New Year’s resolutions can be boring, and tough to stick to, I’ve failed on many a resolution, even 2014’s ‘drink more bourbon’. I decided that 2018 would be different.

I love cocktails, ever since my first job as a barback in a busy Auckland bar in 1992 I’ve always been in awe of them, I suspect that like all people my age working in hospitality it has something to do with that wonderful Tom Cruise film Cocktail.

I moved to London in 1997, and was lucky enough to work at Pharmacy in Notting Hill with Dick Bradsell, the person I would credit with re-inventing cocktails in London, if not the world in the late 90’s. On starting here everything was like nothing I’d seen before, beautiful glassware, brightly coloured drinks, exotic names, amazing bar staff, lots of fresh fruit and puree’s, it was like stepping into Willy Wonka’s chocolate factory.

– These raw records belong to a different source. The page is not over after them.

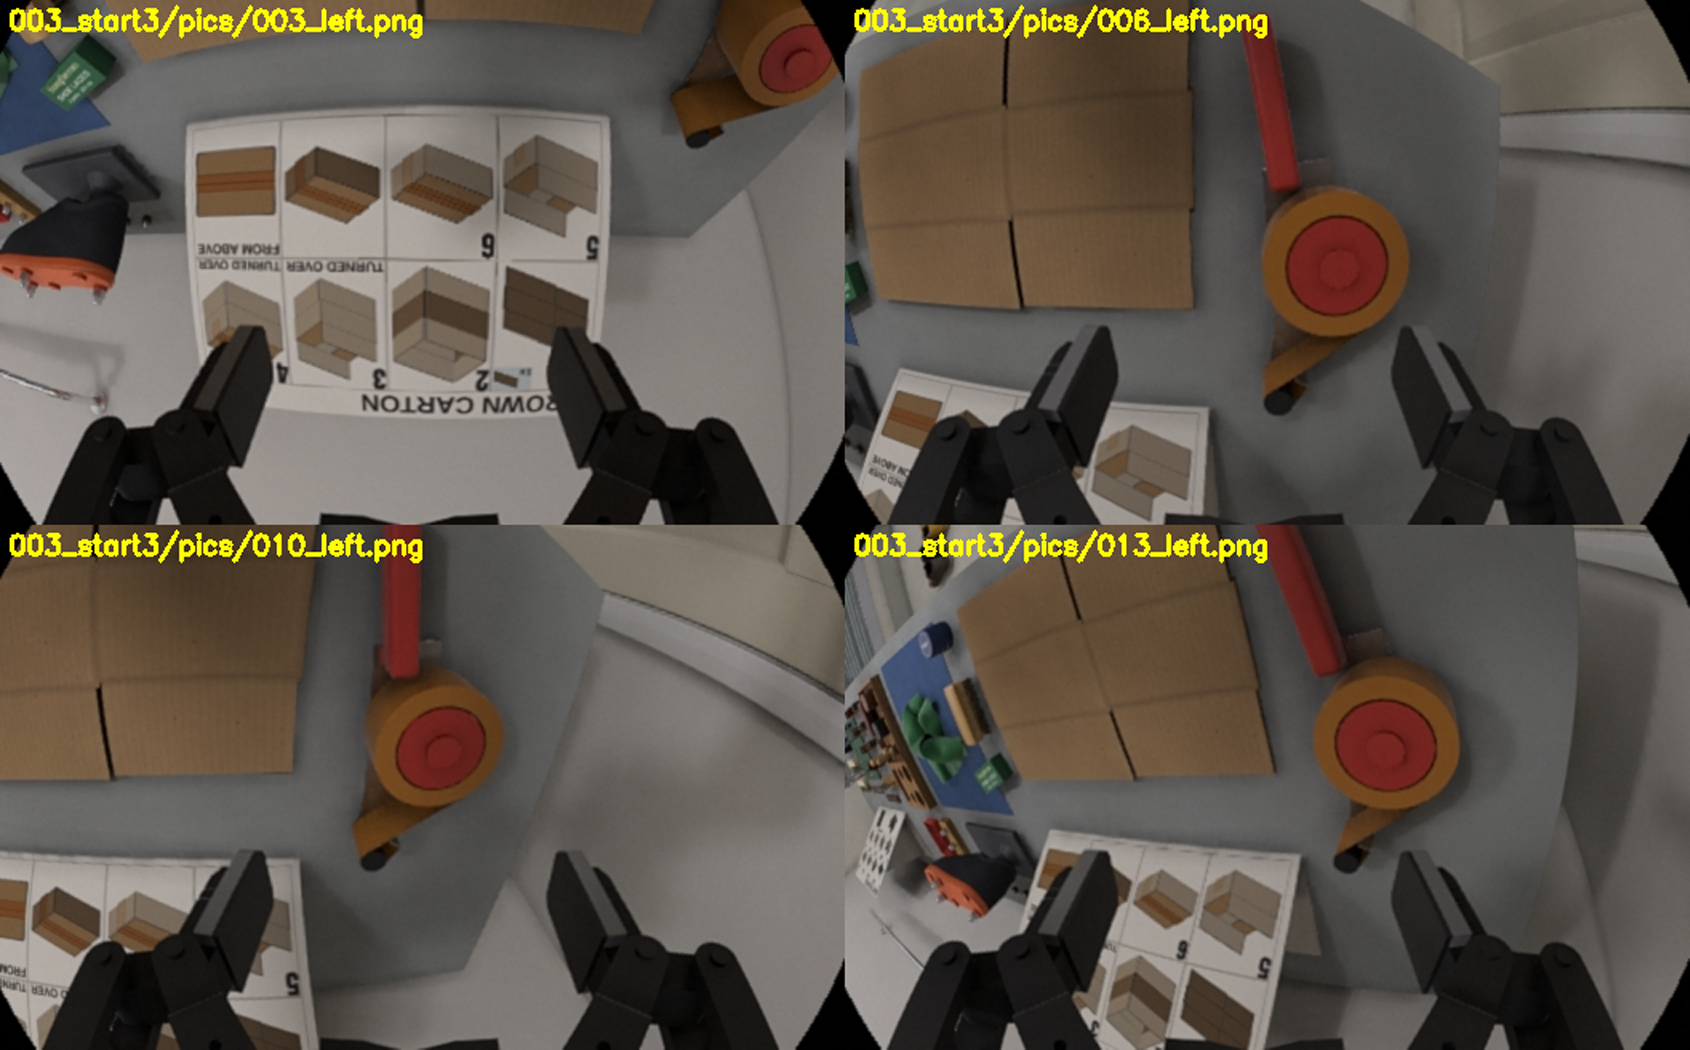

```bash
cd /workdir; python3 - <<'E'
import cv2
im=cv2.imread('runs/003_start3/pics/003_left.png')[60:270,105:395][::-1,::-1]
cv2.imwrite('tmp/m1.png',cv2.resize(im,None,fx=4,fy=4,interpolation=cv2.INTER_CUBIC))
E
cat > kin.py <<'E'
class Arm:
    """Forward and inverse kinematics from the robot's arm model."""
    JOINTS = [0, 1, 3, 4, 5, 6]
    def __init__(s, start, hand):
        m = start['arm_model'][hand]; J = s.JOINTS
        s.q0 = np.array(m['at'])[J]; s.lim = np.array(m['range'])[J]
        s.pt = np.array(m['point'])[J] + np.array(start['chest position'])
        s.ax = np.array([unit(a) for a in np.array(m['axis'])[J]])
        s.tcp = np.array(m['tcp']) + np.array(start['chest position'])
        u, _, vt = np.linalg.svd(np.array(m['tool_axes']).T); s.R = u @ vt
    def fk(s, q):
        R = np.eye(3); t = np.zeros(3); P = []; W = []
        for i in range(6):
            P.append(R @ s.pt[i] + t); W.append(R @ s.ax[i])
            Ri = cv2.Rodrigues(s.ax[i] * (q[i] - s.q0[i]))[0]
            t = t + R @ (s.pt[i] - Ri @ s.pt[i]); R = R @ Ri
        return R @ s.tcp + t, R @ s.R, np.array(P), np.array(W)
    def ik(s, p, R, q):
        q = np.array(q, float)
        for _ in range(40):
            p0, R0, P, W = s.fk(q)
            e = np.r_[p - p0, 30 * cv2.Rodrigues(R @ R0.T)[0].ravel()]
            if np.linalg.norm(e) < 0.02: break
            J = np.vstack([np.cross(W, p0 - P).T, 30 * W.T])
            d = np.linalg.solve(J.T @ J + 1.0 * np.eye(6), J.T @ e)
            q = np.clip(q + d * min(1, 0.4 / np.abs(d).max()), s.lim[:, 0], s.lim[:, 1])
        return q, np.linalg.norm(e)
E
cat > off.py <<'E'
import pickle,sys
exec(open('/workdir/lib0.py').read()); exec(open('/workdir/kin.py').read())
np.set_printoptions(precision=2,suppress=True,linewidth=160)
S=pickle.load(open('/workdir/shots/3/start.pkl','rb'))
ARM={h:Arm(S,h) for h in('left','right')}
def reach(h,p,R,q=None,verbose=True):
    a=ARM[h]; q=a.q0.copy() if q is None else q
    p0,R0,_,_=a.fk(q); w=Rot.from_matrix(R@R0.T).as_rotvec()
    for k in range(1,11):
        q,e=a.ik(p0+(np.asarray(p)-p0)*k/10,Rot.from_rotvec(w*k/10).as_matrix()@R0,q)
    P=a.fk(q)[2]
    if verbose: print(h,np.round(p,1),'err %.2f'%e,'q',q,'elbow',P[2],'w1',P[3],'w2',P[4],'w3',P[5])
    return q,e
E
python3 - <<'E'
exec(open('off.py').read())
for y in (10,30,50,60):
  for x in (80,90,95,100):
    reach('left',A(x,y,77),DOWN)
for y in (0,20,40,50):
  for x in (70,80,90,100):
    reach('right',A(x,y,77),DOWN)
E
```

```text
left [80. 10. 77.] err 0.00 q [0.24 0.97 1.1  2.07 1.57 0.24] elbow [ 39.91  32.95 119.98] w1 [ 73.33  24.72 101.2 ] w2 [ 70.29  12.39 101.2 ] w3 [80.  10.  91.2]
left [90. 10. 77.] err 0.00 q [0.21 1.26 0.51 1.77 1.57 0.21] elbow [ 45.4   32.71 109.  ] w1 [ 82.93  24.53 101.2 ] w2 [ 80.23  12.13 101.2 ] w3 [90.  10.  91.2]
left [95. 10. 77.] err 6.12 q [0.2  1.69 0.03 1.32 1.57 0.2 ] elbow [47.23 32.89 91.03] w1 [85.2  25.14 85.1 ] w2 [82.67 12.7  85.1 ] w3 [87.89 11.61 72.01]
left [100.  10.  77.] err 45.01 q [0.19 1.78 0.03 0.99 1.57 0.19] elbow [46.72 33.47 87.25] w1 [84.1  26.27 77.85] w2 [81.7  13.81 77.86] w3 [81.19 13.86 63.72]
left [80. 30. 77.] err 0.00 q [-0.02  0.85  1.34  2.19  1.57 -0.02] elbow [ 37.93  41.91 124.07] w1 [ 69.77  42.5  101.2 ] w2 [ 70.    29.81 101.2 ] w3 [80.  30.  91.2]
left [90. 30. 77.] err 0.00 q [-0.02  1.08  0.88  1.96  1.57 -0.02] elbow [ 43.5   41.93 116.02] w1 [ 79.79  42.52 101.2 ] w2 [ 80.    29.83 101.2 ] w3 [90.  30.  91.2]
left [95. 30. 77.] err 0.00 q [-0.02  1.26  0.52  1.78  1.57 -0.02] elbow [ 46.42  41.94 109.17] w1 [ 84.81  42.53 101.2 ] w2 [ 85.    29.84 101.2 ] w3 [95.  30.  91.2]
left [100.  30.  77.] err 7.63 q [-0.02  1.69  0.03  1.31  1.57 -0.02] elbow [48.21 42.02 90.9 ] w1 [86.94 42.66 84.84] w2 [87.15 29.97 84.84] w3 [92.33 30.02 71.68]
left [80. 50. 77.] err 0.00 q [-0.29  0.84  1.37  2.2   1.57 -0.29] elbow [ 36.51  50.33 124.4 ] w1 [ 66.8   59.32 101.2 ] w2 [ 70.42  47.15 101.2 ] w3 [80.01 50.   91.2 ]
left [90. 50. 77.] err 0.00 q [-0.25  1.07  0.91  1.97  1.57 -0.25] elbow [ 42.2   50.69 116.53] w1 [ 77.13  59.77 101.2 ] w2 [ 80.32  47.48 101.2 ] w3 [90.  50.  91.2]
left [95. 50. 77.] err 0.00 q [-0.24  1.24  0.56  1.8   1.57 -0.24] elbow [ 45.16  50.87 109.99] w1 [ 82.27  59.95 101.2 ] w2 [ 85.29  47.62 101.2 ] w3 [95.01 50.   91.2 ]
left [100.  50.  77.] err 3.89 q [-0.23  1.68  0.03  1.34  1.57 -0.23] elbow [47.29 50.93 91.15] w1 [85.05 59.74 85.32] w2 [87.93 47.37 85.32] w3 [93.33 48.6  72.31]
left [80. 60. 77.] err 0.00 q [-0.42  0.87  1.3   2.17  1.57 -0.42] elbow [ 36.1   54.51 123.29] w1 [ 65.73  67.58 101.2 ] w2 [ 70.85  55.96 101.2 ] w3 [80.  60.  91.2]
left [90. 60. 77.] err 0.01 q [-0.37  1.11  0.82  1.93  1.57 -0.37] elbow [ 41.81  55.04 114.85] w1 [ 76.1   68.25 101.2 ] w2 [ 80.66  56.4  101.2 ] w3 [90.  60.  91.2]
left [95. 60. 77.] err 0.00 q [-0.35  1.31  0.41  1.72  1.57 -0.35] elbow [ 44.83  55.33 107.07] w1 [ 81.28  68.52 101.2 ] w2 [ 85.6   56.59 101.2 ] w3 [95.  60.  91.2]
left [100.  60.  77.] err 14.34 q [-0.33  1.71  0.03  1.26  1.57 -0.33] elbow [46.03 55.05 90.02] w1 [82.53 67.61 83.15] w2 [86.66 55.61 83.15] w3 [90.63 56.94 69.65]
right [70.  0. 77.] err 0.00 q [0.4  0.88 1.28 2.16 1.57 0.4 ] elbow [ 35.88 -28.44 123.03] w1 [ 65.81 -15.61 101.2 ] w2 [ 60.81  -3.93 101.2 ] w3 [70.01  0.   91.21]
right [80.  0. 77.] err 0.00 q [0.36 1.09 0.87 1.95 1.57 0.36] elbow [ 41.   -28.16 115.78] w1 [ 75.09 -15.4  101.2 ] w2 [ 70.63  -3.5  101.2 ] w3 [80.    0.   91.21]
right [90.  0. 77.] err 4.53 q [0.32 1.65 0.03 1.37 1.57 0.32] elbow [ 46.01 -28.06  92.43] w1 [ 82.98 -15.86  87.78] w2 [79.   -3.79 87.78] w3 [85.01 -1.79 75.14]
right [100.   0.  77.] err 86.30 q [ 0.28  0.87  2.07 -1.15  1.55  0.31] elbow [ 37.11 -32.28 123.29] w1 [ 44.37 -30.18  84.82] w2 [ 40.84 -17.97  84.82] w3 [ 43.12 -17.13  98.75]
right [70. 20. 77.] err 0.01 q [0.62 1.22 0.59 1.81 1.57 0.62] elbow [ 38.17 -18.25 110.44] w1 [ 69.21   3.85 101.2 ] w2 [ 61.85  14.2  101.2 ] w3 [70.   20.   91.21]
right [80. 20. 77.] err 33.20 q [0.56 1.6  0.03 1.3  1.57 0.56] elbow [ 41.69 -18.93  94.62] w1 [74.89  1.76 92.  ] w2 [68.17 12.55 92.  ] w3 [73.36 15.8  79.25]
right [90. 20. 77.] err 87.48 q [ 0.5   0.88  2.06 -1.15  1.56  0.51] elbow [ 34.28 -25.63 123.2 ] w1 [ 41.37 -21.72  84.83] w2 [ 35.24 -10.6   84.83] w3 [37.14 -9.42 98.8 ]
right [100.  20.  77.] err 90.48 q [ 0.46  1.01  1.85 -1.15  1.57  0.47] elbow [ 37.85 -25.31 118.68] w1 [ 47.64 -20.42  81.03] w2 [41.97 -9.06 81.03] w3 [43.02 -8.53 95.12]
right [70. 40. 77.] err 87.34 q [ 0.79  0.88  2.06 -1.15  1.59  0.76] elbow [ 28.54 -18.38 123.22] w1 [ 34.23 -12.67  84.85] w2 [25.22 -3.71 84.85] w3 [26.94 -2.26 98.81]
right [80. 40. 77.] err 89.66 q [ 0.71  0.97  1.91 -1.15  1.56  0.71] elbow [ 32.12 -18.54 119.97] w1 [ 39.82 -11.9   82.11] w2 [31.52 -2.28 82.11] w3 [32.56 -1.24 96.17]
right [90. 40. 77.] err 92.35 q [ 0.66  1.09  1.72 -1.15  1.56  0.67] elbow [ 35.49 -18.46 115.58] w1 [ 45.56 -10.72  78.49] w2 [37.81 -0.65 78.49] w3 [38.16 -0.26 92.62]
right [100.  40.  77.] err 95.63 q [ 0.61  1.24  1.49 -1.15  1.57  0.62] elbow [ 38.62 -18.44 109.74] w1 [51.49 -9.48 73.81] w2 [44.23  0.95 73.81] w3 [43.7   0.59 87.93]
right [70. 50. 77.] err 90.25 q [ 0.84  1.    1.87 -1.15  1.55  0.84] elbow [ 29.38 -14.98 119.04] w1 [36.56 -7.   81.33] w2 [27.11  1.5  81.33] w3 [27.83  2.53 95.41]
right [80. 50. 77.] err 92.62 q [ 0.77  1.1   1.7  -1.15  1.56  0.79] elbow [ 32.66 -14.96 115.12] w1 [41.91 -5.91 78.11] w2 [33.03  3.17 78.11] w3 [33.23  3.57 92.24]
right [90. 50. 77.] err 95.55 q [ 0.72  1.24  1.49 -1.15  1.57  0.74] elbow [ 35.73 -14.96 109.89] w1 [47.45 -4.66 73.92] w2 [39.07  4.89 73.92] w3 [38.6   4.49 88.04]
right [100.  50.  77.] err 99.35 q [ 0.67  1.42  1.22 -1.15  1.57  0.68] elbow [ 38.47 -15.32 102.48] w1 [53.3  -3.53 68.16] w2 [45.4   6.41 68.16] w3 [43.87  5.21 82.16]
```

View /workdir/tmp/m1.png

I remember at an early cocktail training session with Dick asking what would be a good cocktail book to buy, he suggested David Embury’s ‘the Fine Art of Mixing Drinks’, which had been out of print for decades. I picked up my copy after a hunt, and loved how relevant, witty and opinionated it was.

We started running cocktail classes at Goat in 2013, and I soon remembered the words of David Embury on tequila halfway through a class, ‘at a pinch it might be used in a cocktail’ and ‘in general however, the only liquor I have ever tasted that I regard as worse than tequila is slivovitz’.

I started opening the books again.

What I quickly realised is that there were a lot of ‘classics’, and accompanying drinks in these books I had never tasted or had forgotten how, or never actually made. There was decades of knowledge of flavour combinations and techniques I was behind on.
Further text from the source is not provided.